Cost-effectiveness of iron monotherapy, whether oral or IV, for anaemia correction in elective surgery patients remains unclear due to lack of data, whereas EPO and oral iron is not found to be cost effective, based on the currently available data originating from only four studies in orthopaedic and cardiac surgery. Future guideline projects should consider these cost-effectiveness data when formulating recommendations on the use of iron and/or ESA therapy to treat patients with preoperative anaemia scheduled for elective surgery.

Below is the link to the electronic supplementary material.

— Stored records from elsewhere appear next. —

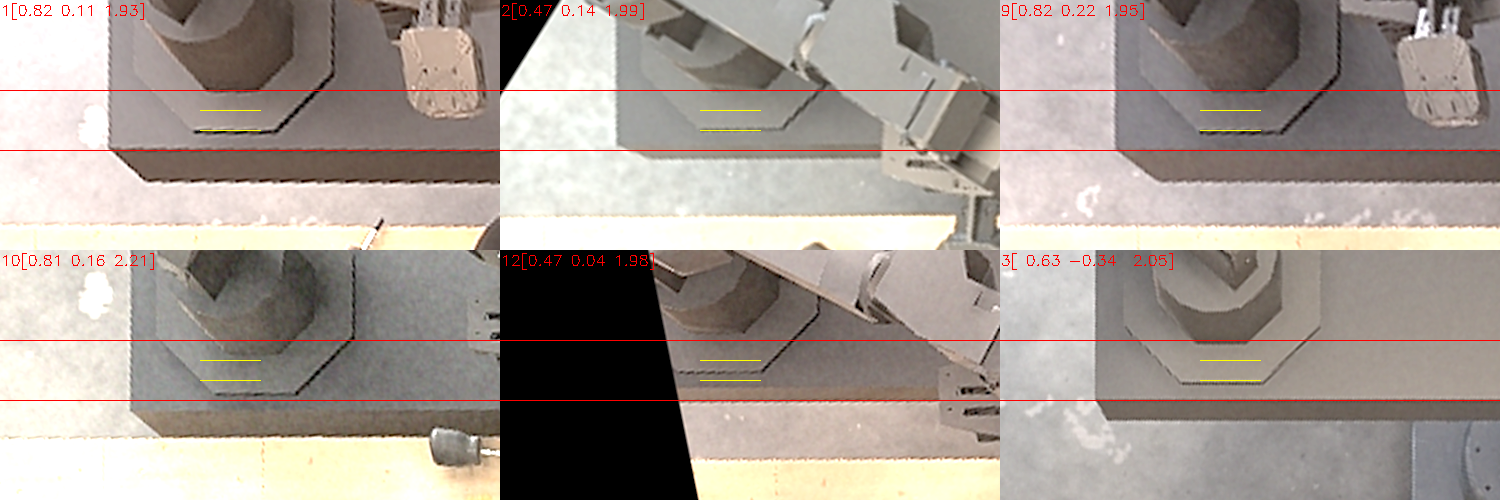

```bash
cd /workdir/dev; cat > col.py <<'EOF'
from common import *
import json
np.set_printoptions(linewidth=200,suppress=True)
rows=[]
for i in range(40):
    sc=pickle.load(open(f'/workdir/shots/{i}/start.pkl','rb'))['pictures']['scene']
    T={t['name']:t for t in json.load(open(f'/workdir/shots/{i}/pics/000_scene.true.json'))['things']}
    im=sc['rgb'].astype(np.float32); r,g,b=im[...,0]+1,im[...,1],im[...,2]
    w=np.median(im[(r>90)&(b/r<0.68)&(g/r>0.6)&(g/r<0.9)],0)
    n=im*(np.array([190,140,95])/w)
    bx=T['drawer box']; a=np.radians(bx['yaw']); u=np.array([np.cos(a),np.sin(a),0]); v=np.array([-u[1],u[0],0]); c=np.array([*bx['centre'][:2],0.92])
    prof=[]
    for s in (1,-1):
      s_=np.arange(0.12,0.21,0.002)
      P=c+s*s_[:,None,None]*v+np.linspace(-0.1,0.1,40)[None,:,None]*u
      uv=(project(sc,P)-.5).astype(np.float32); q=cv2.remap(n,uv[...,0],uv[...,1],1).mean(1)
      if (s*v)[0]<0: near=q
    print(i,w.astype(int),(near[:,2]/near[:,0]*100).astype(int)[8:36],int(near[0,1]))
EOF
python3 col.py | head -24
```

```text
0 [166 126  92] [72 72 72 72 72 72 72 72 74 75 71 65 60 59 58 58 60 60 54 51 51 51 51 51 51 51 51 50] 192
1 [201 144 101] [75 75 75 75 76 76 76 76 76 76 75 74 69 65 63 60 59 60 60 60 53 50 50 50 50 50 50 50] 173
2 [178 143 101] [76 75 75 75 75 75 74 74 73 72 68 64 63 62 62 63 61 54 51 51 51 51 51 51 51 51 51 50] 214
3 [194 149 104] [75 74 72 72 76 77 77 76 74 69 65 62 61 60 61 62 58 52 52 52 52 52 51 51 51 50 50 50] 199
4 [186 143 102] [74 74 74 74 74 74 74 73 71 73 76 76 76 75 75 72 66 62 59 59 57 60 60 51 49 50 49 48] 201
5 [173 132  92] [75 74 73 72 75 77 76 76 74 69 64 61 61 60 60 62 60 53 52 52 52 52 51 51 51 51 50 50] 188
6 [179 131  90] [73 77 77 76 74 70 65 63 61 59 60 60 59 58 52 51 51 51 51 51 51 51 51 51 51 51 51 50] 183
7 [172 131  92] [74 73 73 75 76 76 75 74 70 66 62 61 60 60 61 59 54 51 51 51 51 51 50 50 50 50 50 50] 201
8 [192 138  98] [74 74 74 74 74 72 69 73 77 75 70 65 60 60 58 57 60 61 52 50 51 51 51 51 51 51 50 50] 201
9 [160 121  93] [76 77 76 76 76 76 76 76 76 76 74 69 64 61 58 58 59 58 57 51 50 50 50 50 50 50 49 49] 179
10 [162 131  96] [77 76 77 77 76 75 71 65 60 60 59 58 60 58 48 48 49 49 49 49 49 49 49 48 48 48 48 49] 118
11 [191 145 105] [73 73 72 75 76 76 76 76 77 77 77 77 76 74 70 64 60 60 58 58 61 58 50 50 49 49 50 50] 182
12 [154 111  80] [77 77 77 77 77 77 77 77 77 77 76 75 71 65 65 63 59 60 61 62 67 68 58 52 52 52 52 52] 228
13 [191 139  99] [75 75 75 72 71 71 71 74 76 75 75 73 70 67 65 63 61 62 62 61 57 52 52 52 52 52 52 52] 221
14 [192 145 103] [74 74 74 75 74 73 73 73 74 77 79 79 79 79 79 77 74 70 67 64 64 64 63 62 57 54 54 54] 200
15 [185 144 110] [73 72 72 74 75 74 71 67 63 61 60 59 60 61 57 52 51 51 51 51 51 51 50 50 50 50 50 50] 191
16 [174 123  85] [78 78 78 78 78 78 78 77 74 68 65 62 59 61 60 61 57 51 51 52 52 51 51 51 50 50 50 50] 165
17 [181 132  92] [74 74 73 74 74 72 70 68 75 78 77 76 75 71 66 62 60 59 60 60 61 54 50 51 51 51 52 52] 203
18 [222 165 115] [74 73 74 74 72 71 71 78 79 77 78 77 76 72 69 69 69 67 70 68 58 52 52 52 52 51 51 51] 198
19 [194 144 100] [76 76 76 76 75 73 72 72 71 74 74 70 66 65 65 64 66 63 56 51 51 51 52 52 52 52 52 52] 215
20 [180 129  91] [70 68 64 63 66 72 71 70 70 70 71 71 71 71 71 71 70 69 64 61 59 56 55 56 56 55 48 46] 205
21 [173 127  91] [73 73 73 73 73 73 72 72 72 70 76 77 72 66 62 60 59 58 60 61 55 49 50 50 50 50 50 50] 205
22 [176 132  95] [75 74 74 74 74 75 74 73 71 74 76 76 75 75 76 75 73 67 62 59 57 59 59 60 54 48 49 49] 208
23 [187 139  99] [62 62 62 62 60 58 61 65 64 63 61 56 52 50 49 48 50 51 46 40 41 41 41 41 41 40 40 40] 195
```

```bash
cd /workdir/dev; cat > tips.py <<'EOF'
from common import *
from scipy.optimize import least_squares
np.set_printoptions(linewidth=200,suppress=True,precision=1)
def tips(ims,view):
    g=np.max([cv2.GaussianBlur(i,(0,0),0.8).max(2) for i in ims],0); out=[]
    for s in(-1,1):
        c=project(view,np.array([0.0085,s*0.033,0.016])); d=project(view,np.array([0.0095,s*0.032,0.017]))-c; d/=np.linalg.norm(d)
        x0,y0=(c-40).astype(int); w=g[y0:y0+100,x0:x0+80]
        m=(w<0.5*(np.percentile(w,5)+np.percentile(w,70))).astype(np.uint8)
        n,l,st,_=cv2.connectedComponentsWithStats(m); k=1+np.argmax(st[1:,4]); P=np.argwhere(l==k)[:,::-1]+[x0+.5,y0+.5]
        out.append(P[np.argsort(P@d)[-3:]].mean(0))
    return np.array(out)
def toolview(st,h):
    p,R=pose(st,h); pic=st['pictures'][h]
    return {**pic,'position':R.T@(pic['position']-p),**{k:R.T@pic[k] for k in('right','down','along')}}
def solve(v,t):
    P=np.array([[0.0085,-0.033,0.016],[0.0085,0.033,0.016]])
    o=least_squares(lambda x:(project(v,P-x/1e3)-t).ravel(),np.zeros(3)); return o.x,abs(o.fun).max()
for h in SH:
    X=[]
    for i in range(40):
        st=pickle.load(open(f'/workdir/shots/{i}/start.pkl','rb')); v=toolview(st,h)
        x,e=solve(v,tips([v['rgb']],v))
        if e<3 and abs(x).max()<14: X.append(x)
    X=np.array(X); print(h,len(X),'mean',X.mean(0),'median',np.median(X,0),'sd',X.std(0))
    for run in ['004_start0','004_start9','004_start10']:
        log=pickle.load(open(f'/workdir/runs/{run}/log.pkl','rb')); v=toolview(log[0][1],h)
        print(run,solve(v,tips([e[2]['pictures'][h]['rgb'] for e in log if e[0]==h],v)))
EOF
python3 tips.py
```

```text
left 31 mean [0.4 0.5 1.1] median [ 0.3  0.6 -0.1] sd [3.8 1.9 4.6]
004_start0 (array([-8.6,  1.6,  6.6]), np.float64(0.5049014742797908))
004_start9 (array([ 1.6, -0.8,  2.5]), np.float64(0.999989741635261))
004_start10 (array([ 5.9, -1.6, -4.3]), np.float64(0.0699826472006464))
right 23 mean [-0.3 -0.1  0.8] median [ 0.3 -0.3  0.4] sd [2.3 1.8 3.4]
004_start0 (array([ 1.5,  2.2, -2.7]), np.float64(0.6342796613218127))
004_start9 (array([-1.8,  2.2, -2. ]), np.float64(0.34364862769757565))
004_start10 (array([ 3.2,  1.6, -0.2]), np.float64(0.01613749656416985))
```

Supplementary file1 (DOCX 28 kb) Online Resource 1: PRISMA checklist

Supplementary file2 (DOCX 50 kb) Online Resource 2: Extended methods section

Supplementary file3 (DOCX 624 kb) Online Resource 3: Search strings

Supplementary file4 (DOCX 33 kb) Online Resource 4: Updated cost-effectiveness data used in sensitivity analyses

Supplementary file5 (DOCX 158 kb) Online Resource 5: List of excluded studies with reasons and studies awaiting classification

Supplementary file6 (DOCX 69 kb) Online Resource 6: Philips checklist for assessment of the reporting quality of the included economic analyses

Supplementary file7 (XLSX 40 kb) Online Resource 7: Sensitivity analyses with updated cost-effectiveness data

Routine preoperative erythrocyte-stimulating agents and oral iron treatment for anaemia correction in elective surgery is likely not a cost-effective procedure, with incremental cost-effectiveness ratios of 20–65 million per (quality-adjusted) life-year gained (GBP or CAD), while the evidence on intravenous or oral iron monotherapy is too scarce to make strong conclusions.

Based on the limited data available, erythrocyte-stimulating agents combined with iron are likely not an affordable alternative to blood transfusions in anaemic elective surgery patients. The evidence on cost effectiveness of iron monotherapy, whether intravenous or oral, in these patients is scarce, and given the lack of demonstrated effectiveness, routine use may not be warranted until further evidence on effectiveness emerges.